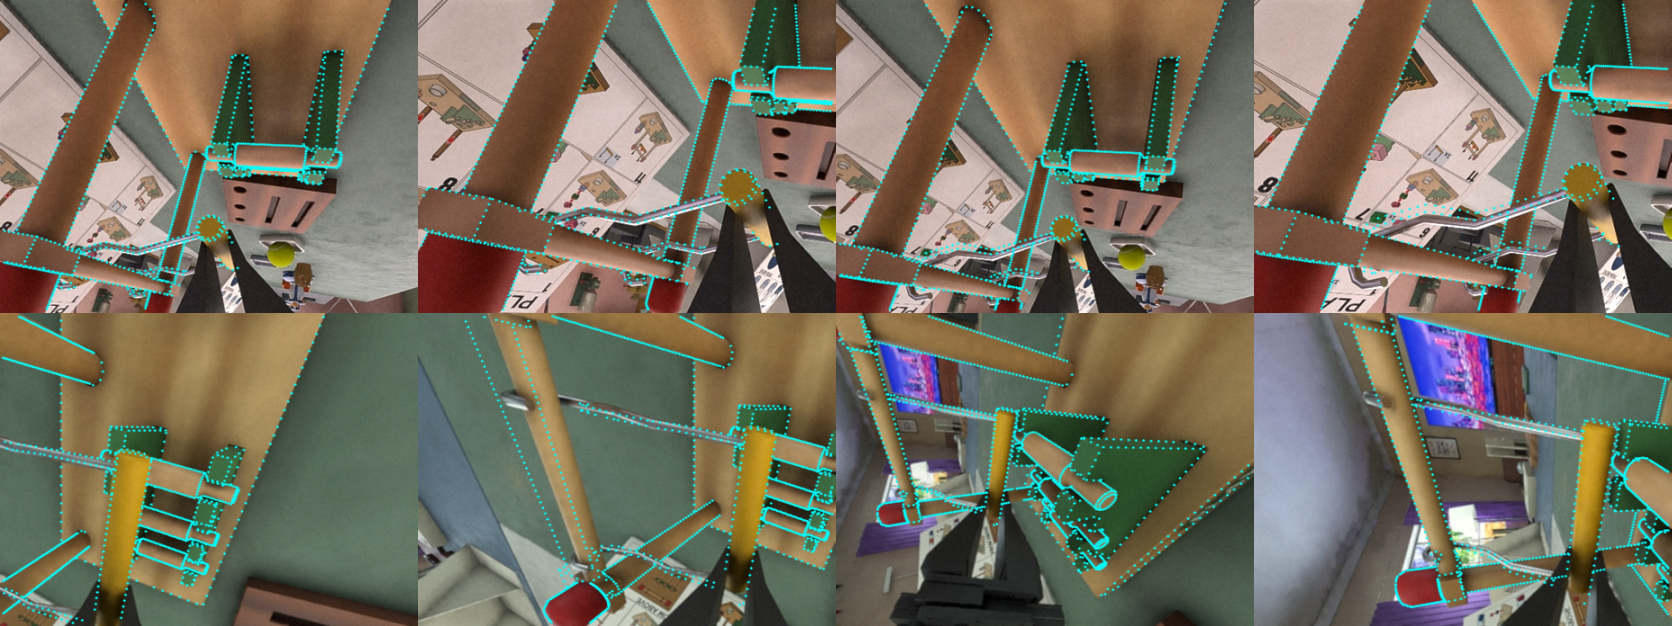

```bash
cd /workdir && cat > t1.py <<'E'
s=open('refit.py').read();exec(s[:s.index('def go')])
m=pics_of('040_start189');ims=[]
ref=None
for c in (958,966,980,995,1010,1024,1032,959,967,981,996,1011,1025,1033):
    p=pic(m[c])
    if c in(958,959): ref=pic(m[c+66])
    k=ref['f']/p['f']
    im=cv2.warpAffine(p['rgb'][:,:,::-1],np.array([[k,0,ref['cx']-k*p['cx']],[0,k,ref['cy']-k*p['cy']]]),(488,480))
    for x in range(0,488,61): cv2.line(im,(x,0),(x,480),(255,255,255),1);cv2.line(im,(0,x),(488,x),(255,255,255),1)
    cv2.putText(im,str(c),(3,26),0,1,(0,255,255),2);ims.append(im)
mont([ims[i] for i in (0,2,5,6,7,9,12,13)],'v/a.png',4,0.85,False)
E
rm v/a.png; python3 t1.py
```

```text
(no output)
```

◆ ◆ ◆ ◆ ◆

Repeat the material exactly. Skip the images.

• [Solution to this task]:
```bash
cd /workdir && cat > t1.py <<'E'
s=open('refit.py').read();exec(s[:s.index('def go')])
m=pics_of('040_start189');ims=[]
ref=None
for c in (958,966,980,995,1010,1024,1032,959,967,981,996,1011,1025,1033):
    p=pic(m[c])
    if c in(958,959): ref=pic(m[c+66])
    k=ref['f']/p['f']
    im=cv2.warpAffine(p['rgb'][:,:,::-1],np.array([[k,0,ref['cx']-k*p['cx']],[0,k,ref['cy']-k*p['cy']]]),(488,480))
    for x in range(0,488,61): cv2.line(im,(x,0),(x,480),(255,255,255),1);cv2.line(im,(0,x),(488,x),(255,255,255),1)
    cv2.putText(im,str(c),(3,26),0,1,(0,255,255),2);ims.append(im)
mont([ims[i] for i in (0,2,5,6,7,9,12,13)],'v/a.png',4,0.85,False)
E
rm v/a.png; python3 t1.py
```

```text
(no output)
```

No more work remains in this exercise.